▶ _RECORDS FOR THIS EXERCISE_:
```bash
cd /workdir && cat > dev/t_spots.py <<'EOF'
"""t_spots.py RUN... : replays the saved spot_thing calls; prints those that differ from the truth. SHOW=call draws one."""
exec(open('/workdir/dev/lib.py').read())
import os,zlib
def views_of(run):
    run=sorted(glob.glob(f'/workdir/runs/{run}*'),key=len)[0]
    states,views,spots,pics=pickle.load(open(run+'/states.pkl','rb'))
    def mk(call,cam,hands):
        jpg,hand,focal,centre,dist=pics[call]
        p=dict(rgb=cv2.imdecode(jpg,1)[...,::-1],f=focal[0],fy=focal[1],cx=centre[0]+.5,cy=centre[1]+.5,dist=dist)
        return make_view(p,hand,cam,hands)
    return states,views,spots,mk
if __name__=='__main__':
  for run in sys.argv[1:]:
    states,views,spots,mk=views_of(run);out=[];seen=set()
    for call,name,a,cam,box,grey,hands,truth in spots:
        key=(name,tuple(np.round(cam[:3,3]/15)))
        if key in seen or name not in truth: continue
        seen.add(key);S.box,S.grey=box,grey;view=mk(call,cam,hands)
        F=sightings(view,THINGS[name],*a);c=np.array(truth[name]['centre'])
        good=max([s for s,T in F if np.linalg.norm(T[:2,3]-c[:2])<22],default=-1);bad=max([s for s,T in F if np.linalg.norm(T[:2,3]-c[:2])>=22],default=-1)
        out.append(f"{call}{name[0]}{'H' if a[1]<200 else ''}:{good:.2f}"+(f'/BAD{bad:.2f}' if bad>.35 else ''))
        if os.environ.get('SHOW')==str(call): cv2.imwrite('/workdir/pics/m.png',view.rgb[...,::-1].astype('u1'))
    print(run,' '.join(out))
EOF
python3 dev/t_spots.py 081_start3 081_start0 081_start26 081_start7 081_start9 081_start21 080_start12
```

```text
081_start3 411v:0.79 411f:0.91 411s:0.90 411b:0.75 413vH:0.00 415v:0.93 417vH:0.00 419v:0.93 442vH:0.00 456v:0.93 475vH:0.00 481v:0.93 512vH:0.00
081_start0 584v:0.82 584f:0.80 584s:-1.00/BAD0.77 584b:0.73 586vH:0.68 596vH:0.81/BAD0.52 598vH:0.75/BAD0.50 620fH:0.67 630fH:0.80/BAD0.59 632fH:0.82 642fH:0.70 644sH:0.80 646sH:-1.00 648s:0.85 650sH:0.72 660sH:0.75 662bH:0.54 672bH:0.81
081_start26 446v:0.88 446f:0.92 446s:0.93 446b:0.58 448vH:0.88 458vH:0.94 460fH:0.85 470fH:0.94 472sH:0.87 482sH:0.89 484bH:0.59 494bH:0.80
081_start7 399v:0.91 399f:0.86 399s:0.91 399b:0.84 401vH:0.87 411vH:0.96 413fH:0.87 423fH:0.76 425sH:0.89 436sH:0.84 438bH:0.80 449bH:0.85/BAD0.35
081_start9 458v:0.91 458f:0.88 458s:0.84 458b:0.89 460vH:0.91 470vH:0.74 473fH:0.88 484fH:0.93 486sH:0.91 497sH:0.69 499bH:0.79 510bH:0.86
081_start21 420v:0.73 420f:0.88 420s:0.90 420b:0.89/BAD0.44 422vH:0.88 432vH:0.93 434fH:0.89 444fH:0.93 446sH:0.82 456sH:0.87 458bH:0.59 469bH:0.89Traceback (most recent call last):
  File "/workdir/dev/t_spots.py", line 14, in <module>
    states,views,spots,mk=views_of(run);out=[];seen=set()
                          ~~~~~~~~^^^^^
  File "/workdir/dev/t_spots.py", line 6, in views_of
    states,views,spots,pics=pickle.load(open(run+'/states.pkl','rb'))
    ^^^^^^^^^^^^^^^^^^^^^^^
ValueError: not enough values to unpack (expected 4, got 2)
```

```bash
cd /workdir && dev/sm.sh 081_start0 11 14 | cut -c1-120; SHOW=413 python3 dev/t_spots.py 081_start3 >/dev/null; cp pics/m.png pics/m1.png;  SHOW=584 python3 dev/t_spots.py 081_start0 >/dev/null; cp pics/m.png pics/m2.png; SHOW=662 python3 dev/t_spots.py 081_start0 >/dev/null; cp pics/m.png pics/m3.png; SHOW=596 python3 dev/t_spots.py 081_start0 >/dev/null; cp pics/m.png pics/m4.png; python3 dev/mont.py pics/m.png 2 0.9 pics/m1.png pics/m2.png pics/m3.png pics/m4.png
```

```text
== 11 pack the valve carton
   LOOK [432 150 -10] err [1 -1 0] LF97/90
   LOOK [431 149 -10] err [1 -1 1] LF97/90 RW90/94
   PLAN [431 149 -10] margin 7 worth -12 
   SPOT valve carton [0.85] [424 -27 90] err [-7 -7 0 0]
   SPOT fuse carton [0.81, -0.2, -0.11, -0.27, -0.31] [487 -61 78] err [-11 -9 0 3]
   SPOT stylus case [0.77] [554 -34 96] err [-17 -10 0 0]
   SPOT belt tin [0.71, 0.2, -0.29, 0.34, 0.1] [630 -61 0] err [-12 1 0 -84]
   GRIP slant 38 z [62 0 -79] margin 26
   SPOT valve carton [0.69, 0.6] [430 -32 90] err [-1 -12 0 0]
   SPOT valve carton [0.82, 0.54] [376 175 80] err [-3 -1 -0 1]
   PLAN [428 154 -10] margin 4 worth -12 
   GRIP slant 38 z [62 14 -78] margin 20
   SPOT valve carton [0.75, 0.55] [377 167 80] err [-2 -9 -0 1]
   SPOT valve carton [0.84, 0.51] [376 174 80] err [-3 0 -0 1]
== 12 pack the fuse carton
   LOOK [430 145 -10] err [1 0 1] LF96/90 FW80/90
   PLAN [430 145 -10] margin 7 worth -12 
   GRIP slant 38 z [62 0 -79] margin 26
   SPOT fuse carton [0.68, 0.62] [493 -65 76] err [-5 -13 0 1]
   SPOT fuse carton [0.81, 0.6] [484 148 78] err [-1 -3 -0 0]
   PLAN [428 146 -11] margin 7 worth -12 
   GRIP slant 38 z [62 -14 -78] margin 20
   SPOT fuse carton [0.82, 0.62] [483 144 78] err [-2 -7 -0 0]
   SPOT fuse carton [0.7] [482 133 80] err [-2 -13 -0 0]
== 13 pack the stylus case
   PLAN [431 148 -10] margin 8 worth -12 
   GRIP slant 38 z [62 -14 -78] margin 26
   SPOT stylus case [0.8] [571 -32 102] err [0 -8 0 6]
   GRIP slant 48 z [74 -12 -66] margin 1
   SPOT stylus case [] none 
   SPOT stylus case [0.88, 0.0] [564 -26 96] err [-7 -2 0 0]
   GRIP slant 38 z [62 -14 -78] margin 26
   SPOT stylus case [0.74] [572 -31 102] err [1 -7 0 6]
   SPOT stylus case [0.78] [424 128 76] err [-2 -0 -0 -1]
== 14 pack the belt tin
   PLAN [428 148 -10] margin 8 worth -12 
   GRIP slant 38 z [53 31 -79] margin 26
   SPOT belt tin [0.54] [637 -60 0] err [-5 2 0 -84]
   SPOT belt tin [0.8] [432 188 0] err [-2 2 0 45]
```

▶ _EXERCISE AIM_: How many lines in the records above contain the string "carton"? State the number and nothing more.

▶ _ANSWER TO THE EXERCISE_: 12